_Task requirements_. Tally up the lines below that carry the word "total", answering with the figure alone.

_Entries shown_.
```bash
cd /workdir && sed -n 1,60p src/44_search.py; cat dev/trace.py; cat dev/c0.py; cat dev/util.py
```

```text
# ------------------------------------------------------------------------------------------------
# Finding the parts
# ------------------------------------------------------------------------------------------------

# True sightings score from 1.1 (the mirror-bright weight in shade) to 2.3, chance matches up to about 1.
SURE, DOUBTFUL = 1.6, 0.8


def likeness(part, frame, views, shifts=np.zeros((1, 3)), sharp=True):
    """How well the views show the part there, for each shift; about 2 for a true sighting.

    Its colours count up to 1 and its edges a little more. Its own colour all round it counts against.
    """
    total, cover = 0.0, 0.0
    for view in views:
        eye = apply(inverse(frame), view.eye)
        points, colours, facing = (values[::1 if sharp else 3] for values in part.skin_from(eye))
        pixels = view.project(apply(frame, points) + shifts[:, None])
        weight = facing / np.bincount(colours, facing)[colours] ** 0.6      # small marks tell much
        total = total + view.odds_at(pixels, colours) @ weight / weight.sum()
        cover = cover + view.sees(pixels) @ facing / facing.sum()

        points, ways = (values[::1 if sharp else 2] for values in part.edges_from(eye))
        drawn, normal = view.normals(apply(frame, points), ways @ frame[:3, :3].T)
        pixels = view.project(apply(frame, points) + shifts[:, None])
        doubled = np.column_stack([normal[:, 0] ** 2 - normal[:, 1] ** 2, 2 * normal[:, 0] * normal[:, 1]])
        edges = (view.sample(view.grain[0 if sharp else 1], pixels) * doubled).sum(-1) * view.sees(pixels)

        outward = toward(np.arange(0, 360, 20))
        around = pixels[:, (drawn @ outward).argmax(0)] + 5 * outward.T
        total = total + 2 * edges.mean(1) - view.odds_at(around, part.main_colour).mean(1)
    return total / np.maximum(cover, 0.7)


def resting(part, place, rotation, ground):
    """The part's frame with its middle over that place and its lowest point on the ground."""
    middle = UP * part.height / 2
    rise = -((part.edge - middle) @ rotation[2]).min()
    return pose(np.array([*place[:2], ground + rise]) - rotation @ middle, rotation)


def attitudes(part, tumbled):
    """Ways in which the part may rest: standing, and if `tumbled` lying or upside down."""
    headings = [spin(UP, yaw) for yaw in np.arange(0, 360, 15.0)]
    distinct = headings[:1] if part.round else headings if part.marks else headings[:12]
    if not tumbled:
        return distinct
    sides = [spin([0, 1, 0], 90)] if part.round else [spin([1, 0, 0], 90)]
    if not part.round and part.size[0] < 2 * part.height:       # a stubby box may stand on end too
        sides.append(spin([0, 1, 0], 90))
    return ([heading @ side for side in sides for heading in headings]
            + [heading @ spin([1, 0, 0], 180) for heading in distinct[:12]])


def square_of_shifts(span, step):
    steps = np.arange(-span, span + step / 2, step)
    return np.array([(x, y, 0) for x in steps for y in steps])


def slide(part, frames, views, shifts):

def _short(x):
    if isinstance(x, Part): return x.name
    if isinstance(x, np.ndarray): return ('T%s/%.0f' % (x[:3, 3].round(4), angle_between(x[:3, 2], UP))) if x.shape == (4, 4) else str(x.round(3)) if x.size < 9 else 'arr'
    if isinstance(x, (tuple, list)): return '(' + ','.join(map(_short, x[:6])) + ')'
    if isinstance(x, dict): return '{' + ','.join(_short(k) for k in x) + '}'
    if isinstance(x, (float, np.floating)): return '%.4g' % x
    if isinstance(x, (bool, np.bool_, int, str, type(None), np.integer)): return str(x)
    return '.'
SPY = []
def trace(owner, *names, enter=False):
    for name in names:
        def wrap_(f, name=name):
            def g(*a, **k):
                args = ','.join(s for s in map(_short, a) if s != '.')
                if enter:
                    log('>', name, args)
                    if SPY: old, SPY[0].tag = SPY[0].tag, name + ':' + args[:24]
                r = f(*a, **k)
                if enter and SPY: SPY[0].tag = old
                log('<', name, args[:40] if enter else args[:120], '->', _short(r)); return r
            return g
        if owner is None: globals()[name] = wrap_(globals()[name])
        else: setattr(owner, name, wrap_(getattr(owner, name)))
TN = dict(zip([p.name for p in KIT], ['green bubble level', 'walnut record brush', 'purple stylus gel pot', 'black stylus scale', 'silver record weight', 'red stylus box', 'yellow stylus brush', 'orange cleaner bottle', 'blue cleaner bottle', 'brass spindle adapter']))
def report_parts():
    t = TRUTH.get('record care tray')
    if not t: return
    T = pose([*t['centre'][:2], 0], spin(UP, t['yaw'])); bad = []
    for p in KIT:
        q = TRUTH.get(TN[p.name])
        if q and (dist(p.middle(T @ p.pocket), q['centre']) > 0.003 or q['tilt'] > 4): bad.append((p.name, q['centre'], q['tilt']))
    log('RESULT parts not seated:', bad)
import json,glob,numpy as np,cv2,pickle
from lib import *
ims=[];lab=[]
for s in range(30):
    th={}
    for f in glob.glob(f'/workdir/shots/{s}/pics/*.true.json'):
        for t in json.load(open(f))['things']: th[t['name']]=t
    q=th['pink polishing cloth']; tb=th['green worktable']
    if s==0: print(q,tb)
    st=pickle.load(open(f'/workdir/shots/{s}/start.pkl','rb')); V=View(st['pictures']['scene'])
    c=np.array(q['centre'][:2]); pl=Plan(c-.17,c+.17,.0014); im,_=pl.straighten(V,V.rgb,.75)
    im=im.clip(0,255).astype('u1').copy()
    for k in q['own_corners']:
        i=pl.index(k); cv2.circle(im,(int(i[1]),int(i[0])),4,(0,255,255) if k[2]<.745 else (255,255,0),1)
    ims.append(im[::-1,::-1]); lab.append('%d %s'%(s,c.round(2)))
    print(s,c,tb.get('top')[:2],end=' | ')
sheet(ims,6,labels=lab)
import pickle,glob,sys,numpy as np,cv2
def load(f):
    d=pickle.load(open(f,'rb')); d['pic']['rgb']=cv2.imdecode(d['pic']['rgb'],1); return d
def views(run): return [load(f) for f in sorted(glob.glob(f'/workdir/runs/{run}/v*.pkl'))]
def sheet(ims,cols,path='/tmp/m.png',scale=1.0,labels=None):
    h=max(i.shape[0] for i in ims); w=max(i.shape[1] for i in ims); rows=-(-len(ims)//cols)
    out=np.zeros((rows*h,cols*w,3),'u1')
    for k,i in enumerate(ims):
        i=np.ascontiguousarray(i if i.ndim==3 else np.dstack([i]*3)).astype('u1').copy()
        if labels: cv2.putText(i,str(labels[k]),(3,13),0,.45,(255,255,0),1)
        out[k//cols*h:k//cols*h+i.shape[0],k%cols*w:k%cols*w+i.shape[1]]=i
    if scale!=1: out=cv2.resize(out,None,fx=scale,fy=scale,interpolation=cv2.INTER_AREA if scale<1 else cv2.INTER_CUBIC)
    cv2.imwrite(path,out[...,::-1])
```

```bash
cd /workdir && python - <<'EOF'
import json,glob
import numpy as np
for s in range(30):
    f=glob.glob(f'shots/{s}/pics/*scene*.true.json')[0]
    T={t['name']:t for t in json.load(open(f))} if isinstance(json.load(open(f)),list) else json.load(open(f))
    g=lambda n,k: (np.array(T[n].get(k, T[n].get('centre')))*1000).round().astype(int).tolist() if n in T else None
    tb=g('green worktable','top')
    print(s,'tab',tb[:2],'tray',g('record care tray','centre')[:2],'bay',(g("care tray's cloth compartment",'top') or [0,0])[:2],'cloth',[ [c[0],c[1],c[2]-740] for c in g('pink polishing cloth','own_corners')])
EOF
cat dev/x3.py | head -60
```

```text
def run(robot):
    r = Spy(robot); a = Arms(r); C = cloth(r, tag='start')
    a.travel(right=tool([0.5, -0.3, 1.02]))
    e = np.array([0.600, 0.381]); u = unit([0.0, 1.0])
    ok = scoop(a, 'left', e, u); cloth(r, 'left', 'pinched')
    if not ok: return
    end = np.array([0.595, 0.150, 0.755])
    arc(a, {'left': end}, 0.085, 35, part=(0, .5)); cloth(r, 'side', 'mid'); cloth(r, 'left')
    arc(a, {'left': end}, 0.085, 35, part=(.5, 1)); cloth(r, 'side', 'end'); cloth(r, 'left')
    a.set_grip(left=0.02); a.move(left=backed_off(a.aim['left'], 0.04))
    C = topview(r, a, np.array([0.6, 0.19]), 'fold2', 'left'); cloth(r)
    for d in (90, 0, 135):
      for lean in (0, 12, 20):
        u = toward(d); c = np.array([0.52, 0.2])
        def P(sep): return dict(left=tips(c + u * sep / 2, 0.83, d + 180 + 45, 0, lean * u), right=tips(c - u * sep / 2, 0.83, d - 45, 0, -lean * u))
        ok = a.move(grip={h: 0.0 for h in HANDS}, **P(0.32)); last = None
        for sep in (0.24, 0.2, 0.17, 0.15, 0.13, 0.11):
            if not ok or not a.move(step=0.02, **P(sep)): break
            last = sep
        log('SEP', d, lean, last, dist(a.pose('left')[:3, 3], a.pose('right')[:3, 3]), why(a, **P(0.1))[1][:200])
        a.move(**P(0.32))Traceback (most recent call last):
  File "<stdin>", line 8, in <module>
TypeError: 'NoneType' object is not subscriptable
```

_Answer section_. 4